Afin de favoriser l'acceptation par l'ensemble des parties de la décision fondée sur des éléments de preuves donnés, il importe que chacune ait eu la faculté de prendre connaissance et de débattre de la preuve. C'est ainsi que le contradictoire se manifeste comme le premier moyen d'adhésion des parties à la justice. À ce titre, il revêt une importance particulièrement importante en droit.
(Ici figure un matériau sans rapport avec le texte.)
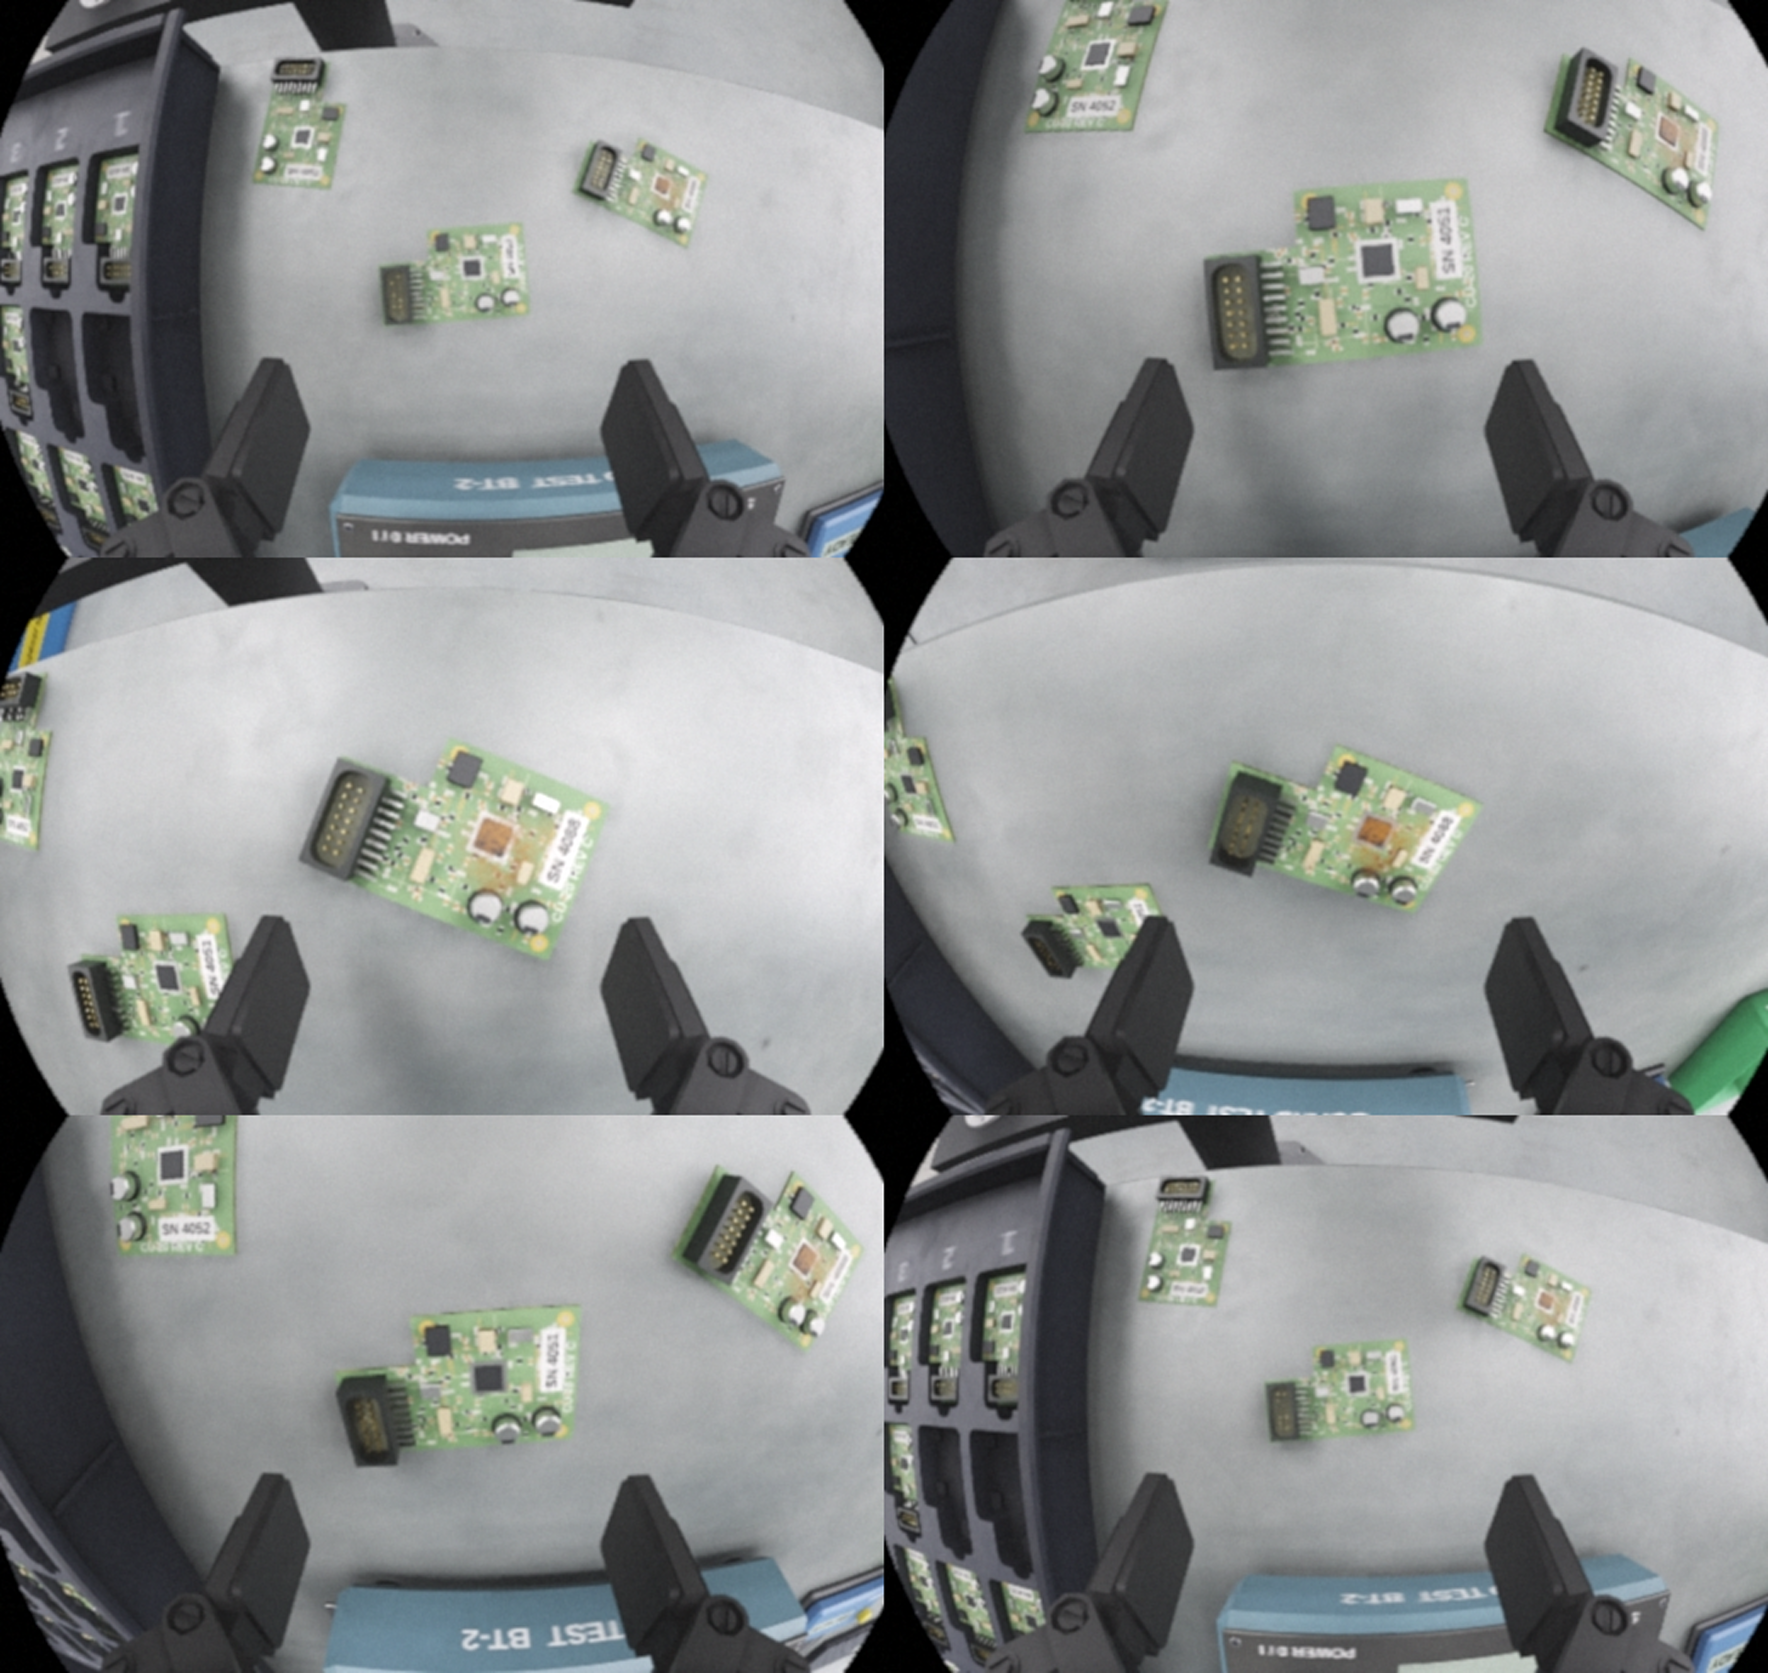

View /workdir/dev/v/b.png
Ainsi, la Cour européenne des droits de l'homme (CEDH) a eu l'occasion de préciser que « chaque partie doit en principe avoir la faculté non seulement de faire connaître les éléments qui sont nécessaires au succès de ses prétentions, mais aussi de prendre connaissance et de discuter toute pièce ou observation présentée au juge en vue
d'influencer sa décision »11, bien que son contrôle ne porte que sur le fait de savoir si « la procédure considérée dans son ensemble, y compris le mode de présentation des moyens de preuve, a revêtu un caractère équitable »12.

Cette valeur fondamentale du contradictoire est d'ailleurs affirmée par le Conseil constitutionnel qui la rattache directement aux droits de la défense, bien qu'il ne lui accorde qu'une simple valeur législative13.

C'est, ensuite, par le prisme de la loyauté que l'acceptation de l'ensemble des acteurs pourra être obtenue.

Expressément visé par la jurisprudence de la Cour de cassation14, ce principe n'est pourtant sans doute pas aussi autonome qu'on pourrait le penser et semble faire un large échos à la question de la licéité15 ou de l'égalité des  armes.

C'est, enfin, au travers du principe de proportionnalité, dont les manifestations les plus fréquentes se retrouvent dans le contentieux du travail, que l'obligation faite aux parties d'user de l'ensemble de l'offre probatoire se réalise16.

Enfin, il importe de relever que l'objectif poursuivi par le droit de la preuve peut être limité par la recherche d'objectifs jugés plus essentiels, tels la protection de la vie privée ou la défense de certaines parties faibles. Dans cette optique, c'est essentiellement au travers d'un renversement de la charge de la preuve que le droit procédera17,
mais aussi au travers de refus d'admission de la preuve (surtout si elle a été obtenue en violation du respect de la vie privée18.

C'est dans ce cadre spécifique que l'expertise privée doit être utilisée. Moyen de preuve à part entière, elle devra cependant s'inscrire dans un schéma de nature à garantir l'ensemble des objectifs, potentiellement contradictoires, poursuivis par le droit.

(1) C. com., art. L. 110-3.

(2) C. pr. pén., art. 427.

(3) A. Plantey et F.-C. Bernard, La preuve devant le juge administratif, Économica, 2003, no 100.

(4) C. civ., art. 1341.

(5) Propos issus de son intervention lors l'ouverture du colloque du 13 avril 2010 à la première chambre de la cour d'appel de Paris, P. Matet, « La preuve numérique à l'épreuve du litige – Les acteurs du litige face à la preuve numérique (l'information numérique fait la preuve) ».

(6) C. civ., art. 10.

(7) Cass. 1re civ., 30 mars 2005, no 02-20429 : JCP G2005, I, 183.

(8) CPC, art. 9.

(9) C. civ., art. 1315.

(10) CPC, art. 146.

(11) CEDH, 18 mars 1997, no 21497/93, M. c/ France. 

(12) CEDH, 2 nov. 2010, nos 1883/03, 2723/03 et 4058/03, V. H. et a. c/ Espagne.

(13) Cons. const., 13 nov. 1985, no 85-142 L DC : JO 20 nov. 1985, p. 13457 ; Rec. Cons.  const. 1985, cons. 11, p. 116.

(14) Cass. ass. plén., 7 janv. 2011, nos 09-14316 et 09-14667.

(15) Cass. crim., 27 janv. 2010, no 09-83395.

(16) Par ex. en matière de prohibition des filatures par l'employeur : Cass. soc., 26 nov. 2002, no 00-42401.

(17) Par ex. dans le domaine de la lutte contre la discrimination, ou contre le blanchiment : Cass. soc., 22 sept. 2011, no 09-72587.

(18) Cass. 2e civ., 3 juin 2004, no 02-19886.